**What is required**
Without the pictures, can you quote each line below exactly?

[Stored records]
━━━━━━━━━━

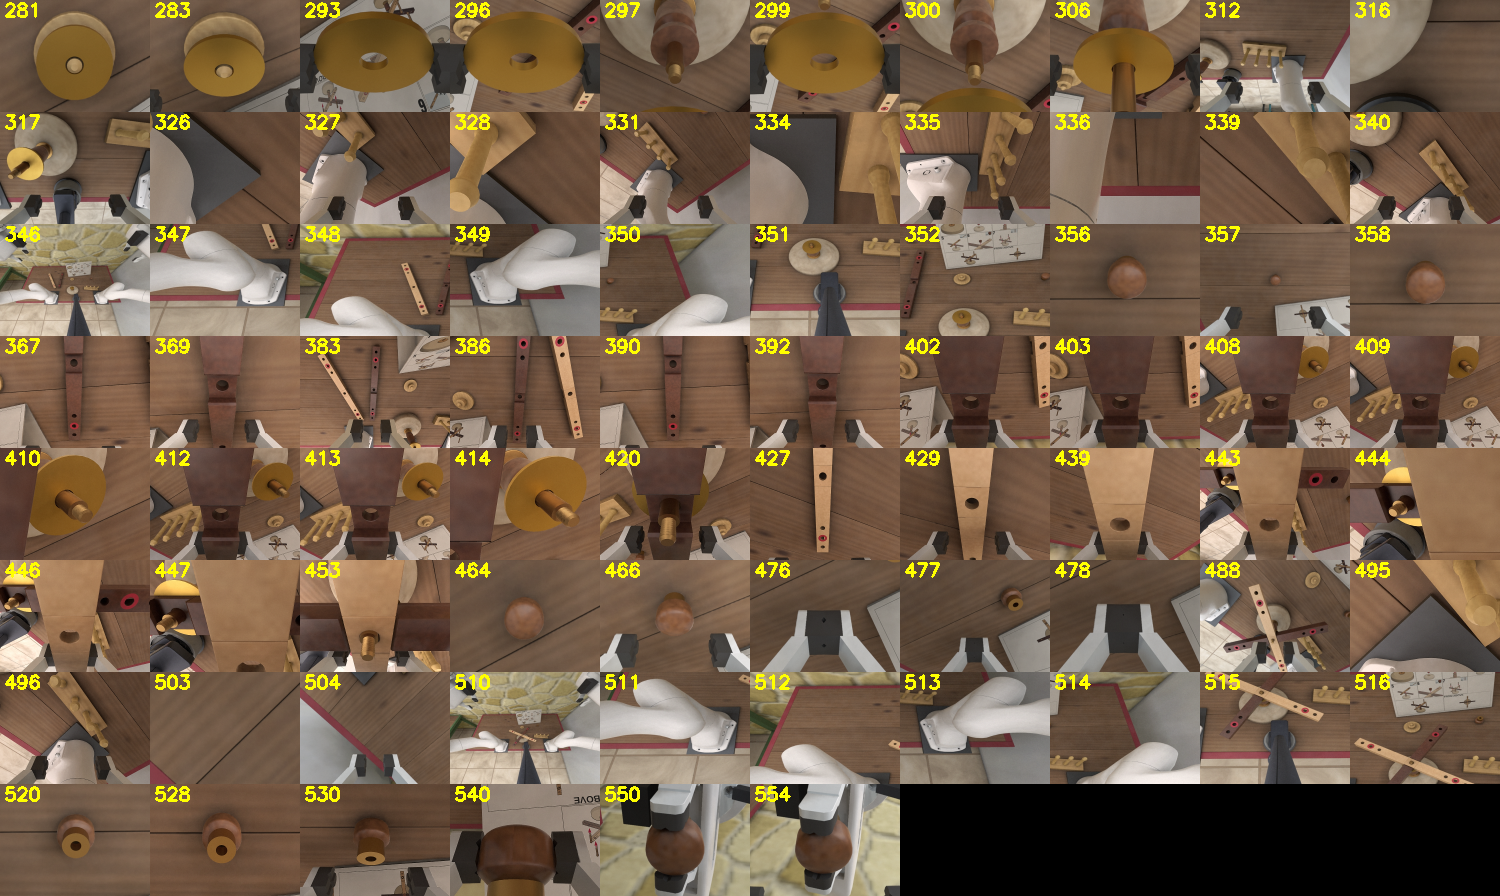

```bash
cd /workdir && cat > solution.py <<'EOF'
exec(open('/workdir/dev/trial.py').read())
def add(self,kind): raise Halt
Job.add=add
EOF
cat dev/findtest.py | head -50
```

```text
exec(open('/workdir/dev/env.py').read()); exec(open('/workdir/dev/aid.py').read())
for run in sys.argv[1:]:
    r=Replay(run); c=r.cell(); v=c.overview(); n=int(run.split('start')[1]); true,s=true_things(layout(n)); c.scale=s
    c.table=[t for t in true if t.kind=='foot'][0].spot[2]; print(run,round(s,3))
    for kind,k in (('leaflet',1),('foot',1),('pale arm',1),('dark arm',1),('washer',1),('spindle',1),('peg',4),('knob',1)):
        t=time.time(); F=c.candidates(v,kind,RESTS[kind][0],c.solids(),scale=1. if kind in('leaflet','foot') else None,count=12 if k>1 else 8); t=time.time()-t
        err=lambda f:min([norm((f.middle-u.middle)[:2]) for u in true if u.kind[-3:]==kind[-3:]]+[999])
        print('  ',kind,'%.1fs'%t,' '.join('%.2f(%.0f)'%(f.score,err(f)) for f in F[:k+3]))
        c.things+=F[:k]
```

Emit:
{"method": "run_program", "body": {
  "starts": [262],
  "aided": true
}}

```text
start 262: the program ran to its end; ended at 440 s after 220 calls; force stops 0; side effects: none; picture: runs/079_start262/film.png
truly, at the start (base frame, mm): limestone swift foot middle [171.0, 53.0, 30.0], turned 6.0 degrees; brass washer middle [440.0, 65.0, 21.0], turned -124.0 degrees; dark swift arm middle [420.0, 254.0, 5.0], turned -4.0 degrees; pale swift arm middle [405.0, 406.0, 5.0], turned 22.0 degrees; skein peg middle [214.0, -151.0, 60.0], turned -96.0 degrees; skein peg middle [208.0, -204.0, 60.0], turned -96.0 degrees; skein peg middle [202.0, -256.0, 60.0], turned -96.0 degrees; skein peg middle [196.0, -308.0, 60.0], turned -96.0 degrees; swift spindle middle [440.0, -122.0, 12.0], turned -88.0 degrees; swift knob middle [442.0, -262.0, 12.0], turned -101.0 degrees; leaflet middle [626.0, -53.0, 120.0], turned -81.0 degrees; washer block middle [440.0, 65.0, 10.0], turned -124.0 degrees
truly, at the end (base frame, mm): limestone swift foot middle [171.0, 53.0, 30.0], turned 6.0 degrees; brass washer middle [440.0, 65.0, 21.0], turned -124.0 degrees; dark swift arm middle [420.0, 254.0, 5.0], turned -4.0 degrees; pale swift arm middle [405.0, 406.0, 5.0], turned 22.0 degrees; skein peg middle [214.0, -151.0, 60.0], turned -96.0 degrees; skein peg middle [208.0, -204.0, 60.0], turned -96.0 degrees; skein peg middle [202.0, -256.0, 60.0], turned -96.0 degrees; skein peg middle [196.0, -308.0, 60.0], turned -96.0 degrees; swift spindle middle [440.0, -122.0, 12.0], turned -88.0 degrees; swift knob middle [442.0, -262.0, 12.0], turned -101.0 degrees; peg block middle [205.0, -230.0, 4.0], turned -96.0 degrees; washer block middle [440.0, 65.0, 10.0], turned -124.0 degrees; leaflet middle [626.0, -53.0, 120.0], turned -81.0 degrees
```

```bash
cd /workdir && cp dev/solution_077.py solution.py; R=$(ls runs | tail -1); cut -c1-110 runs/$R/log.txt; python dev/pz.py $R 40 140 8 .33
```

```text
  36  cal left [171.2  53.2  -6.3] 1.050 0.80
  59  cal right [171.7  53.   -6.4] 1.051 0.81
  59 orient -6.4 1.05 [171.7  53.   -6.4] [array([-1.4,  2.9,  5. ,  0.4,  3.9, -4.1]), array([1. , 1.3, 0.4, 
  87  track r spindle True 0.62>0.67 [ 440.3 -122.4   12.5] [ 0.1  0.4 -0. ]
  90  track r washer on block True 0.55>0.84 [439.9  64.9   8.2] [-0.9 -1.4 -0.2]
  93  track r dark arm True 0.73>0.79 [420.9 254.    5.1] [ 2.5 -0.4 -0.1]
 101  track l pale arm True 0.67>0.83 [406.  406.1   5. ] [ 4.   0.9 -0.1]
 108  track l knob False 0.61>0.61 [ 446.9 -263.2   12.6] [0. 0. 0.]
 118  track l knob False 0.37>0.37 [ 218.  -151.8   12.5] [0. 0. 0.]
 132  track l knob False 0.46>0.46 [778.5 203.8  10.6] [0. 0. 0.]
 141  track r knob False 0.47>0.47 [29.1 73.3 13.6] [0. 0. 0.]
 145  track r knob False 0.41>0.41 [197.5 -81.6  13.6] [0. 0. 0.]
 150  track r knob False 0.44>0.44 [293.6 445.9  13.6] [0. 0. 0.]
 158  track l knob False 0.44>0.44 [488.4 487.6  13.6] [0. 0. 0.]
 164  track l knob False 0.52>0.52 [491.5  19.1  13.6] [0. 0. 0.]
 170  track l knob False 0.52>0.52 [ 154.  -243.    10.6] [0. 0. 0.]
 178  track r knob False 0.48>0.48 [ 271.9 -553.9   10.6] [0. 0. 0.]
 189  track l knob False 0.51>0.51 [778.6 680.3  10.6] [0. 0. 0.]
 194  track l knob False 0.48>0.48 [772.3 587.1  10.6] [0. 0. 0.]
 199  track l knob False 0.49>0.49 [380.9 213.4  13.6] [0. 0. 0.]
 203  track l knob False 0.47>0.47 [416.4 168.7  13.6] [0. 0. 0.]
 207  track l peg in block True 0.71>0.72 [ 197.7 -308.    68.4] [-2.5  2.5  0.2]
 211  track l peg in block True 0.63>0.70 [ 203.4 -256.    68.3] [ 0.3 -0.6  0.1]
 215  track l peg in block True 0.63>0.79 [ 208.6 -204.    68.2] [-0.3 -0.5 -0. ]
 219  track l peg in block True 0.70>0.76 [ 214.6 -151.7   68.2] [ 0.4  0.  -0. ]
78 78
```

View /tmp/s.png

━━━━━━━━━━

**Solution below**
```bash
cd /workdir && cat > solution.py <<'EOF'
exec(open('/workdir/dev/trial.py').read())
def add(self,kind): raise Halt
Job.add=add
EOF
cat dev/findtest.py | head -50
```

```text
exec(open('/workdir/dev/env.py').read()); exec(open('/workdir/dev/aid.py').read())
for run in sys.argv[1:]:
    r=Replay(run); c=r.cell(); v=c.overview(); n=int(run.split('start')[1]); true,s=true_things(layout(n)); c.scale=s
    c.table=[t for t in true if t.kind=='foot'][0].spot[2]; print(run,round(s,3))
    for kind,k in (('leaflet',1),('foot',1),('pale arm',1),('dark arm',1),('washer',1),('spindle',1),('peg',4),('knob',1)):
        t=time.time(); F=c.candidates(v,kind,RESTS[kind][0],c.solids(),scale=1. if kind in('leaflet','foot') else None,count=12 if k>1 else 8); t=time.time()-t
        err=lambda f:min([norm((f.middle-u.middle)[:2]) for u in true if u.kind[-3:]==kind[-3:]]+[999])
        print('  ',kind,'%.1fs'%t,' '.join('%.2f(%.0f)'%(f.score,err(f)) for f in F[:k+3]))
        c.things+=F[:k]
```

Emit:
{"method": "run_program", "body": {
  "starts": [262],
  "aided": true
}}

```text
start 262: the program ran to its end; ended at 440 s after 220 calls; force stops 0; side effects: none; picture: runs/079_start262/film.png
truly, at the start (base frame, mm): limestone swift foot middle [171.0, 53.0, 30.0], turned 6.0 degrees; brass washer middle [440.0, 65.0, 21.0], turned -124.0 degrees; dark swift arm middle [420.0, 254.0, 5.0], turned -4.0 degrees; pale swift arm middle [405.0, 406.0, 5.0], turned 22.0 degrees; skein peg middle [214.0, -151.0, 60.0], turned -96.0 degrees; skein peg middle [208.0, -204.0, 60.0], turned -96.0 degrees; skein peg middle [202.0, -256.0, 60.0], turned -96.0 degrees; skein peg middle [196.0, -308.0, 60.0], turned -96.0 degrees; swift spindle middle [440.0, -122.0, 12.0], turned -88.0 degrees; swift knob middle [442.0, -262.0, 12.0], turned -101.0 degrees; leaflet middle [626.0, -53.0, 120.0], turned -81.0 degrees; washer block middle [440.0, 65.0, 10.0], turned -124.0 degrees
truly, at the end (base frame, mm): limestone swift foot middle [171.0, 53.0, 30.0], turned 6.0 degrees; brass washer middle [440.0, 65.0, 21.0], turned -124.0 degrees; dark swift arm middle [420.0, 254.0, 5.0], turned -4.0 degrees; pale swift arm middle [405.0, 406.0, 5.0], turned 22.0 degrees; skein peg middle [214.0, -151.0, 60.0], turned -96.0 degrees; skein peg middle [208.0, -204.0, 60.0], turned -96.0 degrees; skein peg middle [202.0, -256.0, 60.0], turned -96.0 degrees; skein peg middle [196.0, -308.0, 60.0], turned -96.0 degrees; swift spindle middle [440.0, -122.0, 12.0], turned -88.0 degrees; swift knob middle [442.0, -262.0, 12.0], turned -101.0 degrees; peg block middle [205.0, -230.0, 4.0], turned -96.0 degrees; washer block middle [440.0, 65.0, 10.0], turned -124.0 degrees; leaflet middle [626.0, -53.0, 120.0], turned -81.0 degrees
```

```bash
cd /workdir && cp dev/solution_077.py solution.py; R=$(ls runs | tail -1); cut -c1-110 runs/$R/log.txt; python dev/pz.py $R 40 140 8 .33
```

```text
  36  cal left [171.2  53.2  -6.3] 1.050 0.80
  59  cal right [171.7  53.   -6.4] 1.051 0.81
  59 orient -6.4 1.05 [171.7  53.   -6.4] [array([-1.4,  2.9,  5. ,  0.4,  3.9, -4.1]), array([1. , 1.3, 0.4, 
  87  track r spindle True 0.62>0.67 [ 440.3 -122.4   12.5] [ 0.1  0.4 -0. ]
  90  track r washer on block True 0.55>0.84 [439.9  64.9   8.2] [-0.9 -1.4 -0.2]
  93  track r dark arm True 0.73>0.79 [420.9 254.    5.1] [ 2.5 -0.4 -0.1]
 101  track l pale arm True 0.67>0.83 [406.  406.1   5. ] [ 4.   0.9 -0.1]
 108  track l knob False 0.61>0.61 [ 446.9 -263.2   12.6] [0. 0. 0.]
 118  track l knob False 0.37>0.37 [ 218.  -151.8   12.5] [0. 0. 0.]
 132  track l knob False 0.46>0.46 [778.5 203.8  10.6] [0. 0. 0.]
 141  track r knob False 0.47>0.47 [29.1 73.3 13.6] [0. 0. 0.]
 145  track r knob False 0.41>0.41 [197.5 -81.6  13.6] [0. 0. 0.]
 150  track r knob False 0.44>0.44 [293.6 445.9  13.6] [0. 0. 0.]
 158  track l knob False 0.44>0.44 [488.4 487.6  13.6] [0. 0. 0.]
 164  track l knob False 0.52>0.52 [491.5  19.1  13.6] [0. 0. 0.]
 170  track l knob False 0.52>0.52 [ 154.  -243.    10.6] [0. 0. 0.]
 178  track r knob False 0.48>0.48 [ 271.9 -553.9   10.6] [0. 0. 0.]
 189  track l knob False 0.51>0.51 [778.6 680.3  10.6] [0. 0. 0.]
 194  track l knob False 0.48>0.48 [772.3 587.1  10.6] [0. 0. 0.]
 199  track l knob False 0.49>0.49 [380.9 213.4  13.6] [0. 0. 0.]
 203  track l knob False 0.47>0.47 [416.4 168.7  13.6] [0. 0. 0.]
 207  track l peg in block True 0.71>0.72 [ 197.7 -308.    68.4] [-2.5  2.5  0.2]
 211  track l peg in block True 0.63>0.70 [ 203.4 -256.    68.3] [ 0.3 -0.6  0.1]
 215  track l peg in block True 0.63>0.79 [ 208.6 -204.    68.2] [-0.3 -0.5 -0. ]
 219  track l peg in block True 0.70>0.76 [ 214.6 -151.7   68.2] [ 0.4  0.  -0. ]
78 78
```

View /tmp/s.png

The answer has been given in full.